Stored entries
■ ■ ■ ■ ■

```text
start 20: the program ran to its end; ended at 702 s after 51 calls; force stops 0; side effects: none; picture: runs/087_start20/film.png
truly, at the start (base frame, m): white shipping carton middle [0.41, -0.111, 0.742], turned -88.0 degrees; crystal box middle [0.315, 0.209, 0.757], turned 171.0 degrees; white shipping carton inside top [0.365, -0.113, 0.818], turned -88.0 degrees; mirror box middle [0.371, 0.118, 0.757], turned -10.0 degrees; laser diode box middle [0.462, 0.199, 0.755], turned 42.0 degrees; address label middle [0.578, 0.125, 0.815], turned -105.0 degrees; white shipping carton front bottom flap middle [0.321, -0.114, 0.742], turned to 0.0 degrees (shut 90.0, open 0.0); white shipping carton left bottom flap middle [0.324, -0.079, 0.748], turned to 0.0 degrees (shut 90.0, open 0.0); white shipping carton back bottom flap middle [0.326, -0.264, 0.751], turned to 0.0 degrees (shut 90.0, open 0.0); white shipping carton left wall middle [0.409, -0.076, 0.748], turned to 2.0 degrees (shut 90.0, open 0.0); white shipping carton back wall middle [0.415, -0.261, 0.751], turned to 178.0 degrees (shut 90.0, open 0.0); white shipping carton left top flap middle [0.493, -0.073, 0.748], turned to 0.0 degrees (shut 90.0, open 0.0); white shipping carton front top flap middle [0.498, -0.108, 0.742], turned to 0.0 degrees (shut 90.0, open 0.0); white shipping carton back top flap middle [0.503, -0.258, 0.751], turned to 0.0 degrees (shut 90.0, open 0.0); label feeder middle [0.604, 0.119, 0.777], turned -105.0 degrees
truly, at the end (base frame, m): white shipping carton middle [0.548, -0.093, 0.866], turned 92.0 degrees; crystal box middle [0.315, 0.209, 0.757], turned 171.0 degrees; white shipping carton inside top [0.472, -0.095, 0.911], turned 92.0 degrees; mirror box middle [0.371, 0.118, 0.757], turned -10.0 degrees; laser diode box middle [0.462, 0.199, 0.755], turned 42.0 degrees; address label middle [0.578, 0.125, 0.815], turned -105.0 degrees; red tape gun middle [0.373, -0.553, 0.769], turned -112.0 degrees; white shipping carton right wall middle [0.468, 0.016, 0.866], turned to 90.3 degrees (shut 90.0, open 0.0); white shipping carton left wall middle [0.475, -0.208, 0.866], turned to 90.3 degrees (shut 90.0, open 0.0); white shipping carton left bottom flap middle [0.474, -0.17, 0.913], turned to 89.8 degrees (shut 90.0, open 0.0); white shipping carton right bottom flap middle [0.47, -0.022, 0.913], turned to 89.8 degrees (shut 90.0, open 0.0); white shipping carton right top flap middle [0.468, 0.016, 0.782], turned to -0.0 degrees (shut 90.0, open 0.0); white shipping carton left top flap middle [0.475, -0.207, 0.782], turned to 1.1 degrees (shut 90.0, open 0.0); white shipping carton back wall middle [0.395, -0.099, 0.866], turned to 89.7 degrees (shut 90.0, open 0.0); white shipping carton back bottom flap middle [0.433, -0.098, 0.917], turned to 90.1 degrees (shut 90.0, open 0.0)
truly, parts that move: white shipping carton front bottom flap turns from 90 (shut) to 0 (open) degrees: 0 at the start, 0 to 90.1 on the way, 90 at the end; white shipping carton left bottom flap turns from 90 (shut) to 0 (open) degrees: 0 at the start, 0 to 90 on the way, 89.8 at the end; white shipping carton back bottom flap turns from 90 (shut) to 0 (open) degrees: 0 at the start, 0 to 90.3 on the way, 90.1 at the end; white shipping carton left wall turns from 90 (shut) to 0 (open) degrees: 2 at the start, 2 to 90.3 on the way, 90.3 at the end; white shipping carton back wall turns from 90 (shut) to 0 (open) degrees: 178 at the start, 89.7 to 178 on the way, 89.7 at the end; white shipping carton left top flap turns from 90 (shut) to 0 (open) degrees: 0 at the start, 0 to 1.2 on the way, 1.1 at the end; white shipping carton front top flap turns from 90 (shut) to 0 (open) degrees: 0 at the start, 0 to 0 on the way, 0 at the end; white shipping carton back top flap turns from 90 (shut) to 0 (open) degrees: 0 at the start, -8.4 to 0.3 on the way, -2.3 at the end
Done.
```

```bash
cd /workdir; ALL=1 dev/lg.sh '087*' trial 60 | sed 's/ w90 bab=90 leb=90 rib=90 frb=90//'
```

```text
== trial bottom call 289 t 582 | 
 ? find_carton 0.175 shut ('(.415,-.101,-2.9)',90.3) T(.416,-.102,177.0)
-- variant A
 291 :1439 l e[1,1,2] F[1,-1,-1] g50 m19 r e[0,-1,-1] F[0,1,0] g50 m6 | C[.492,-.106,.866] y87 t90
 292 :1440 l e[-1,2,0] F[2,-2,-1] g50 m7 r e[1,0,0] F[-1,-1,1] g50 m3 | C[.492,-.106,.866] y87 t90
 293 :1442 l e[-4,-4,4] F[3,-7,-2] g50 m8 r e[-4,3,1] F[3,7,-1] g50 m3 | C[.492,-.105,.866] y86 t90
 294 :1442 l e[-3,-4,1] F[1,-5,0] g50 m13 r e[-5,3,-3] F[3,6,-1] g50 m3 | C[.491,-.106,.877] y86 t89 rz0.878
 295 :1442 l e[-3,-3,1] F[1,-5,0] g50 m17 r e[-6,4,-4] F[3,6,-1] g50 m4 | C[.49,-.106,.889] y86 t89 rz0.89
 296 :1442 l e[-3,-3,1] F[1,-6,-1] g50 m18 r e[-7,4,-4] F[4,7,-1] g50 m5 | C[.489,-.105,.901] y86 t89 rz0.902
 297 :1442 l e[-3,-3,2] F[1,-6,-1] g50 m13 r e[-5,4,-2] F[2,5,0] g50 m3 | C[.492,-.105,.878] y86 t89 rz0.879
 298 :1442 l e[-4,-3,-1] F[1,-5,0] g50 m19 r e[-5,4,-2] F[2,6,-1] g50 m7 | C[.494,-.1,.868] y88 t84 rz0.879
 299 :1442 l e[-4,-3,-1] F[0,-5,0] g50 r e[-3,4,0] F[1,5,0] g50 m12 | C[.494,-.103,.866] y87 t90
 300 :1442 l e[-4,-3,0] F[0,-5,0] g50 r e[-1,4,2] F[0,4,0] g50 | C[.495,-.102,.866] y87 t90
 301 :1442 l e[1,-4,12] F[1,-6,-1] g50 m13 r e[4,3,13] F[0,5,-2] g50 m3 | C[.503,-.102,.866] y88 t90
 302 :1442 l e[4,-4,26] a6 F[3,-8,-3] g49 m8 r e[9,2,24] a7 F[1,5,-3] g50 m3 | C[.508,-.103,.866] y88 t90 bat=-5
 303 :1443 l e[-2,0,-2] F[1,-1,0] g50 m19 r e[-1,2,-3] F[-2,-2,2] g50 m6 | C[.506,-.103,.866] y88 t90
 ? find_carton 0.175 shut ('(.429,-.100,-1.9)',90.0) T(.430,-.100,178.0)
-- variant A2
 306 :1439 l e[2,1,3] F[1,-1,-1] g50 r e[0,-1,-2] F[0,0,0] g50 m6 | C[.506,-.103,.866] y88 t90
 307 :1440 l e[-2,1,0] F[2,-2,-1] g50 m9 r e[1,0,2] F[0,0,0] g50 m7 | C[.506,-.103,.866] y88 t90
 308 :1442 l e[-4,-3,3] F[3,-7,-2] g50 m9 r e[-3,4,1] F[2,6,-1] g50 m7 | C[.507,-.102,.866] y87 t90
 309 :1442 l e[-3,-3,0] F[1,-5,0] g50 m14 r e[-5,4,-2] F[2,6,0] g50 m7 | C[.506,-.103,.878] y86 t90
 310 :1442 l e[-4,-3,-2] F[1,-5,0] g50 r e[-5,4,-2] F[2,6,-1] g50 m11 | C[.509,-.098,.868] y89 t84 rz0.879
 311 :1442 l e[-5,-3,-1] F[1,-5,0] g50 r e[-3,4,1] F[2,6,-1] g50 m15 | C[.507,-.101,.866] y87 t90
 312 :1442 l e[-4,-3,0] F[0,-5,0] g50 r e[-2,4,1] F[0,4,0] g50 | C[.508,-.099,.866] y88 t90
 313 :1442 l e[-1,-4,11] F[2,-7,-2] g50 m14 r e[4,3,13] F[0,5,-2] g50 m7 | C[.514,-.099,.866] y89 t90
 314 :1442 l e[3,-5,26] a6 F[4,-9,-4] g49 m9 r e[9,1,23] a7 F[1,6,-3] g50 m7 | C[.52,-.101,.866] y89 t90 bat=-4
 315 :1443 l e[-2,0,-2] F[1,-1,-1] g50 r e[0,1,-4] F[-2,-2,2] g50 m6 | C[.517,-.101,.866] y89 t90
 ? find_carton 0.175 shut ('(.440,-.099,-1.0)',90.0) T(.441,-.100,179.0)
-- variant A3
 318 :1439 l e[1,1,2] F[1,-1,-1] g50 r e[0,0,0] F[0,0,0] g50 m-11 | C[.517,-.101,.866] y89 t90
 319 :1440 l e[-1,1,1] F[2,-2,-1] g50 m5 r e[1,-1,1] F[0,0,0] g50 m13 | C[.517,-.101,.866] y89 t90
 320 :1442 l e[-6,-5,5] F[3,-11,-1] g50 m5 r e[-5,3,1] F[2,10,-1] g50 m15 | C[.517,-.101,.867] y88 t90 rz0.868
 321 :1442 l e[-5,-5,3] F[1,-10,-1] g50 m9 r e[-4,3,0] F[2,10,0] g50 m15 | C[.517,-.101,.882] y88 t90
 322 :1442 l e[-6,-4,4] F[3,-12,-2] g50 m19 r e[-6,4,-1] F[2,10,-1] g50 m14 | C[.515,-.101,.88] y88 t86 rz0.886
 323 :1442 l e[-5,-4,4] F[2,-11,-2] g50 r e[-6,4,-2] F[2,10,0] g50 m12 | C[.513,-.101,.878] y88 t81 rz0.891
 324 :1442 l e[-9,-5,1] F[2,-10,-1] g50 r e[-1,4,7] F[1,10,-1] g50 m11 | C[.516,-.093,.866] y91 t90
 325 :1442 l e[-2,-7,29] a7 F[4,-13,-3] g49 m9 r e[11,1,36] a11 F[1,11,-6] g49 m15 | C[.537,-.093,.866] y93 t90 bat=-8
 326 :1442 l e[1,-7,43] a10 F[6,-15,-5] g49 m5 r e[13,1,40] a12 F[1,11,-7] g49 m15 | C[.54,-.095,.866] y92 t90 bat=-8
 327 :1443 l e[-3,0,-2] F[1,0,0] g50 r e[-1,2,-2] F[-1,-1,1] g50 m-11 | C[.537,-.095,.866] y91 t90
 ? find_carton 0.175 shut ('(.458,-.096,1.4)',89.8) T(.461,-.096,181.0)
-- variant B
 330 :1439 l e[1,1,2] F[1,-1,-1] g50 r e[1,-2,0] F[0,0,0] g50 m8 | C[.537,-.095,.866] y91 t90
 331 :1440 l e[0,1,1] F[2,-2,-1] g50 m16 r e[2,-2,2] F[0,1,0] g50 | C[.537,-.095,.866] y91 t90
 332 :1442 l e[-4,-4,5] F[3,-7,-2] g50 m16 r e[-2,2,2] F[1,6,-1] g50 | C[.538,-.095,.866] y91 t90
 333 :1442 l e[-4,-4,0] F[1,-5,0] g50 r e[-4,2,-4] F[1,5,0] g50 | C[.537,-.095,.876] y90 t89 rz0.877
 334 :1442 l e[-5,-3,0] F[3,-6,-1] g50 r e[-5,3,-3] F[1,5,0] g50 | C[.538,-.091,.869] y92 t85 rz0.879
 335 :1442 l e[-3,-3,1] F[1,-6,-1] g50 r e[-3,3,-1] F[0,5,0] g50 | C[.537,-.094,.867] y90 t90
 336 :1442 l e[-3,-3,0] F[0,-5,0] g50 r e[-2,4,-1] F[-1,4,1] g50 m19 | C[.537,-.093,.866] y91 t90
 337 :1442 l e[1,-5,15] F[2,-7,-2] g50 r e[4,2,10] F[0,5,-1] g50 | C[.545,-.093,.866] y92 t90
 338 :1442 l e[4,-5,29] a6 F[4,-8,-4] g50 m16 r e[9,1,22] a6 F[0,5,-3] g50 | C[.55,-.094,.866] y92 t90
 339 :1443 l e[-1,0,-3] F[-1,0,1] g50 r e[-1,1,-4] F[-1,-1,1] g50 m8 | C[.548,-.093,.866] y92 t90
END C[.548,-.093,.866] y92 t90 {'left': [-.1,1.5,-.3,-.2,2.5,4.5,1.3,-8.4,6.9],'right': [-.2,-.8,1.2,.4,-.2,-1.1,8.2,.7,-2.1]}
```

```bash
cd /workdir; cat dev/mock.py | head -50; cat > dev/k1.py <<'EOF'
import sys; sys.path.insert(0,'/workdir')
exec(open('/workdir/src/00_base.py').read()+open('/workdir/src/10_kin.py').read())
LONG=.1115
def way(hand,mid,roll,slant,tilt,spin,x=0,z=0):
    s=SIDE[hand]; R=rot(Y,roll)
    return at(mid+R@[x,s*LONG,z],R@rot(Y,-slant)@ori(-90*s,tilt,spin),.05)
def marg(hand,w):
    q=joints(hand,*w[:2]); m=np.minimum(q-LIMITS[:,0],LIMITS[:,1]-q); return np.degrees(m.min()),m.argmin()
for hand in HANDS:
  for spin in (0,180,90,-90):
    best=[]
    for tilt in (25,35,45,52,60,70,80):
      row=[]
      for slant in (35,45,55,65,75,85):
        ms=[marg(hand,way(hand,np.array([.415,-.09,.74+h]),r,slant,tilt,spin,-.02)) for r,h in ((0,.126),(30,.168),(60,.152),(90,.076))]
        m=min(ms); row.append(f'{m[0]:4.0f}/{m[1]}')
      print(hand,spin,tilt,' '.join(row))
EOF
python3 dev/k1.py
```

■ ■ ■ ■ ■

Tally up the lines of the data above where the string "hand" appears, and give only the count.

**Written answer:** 7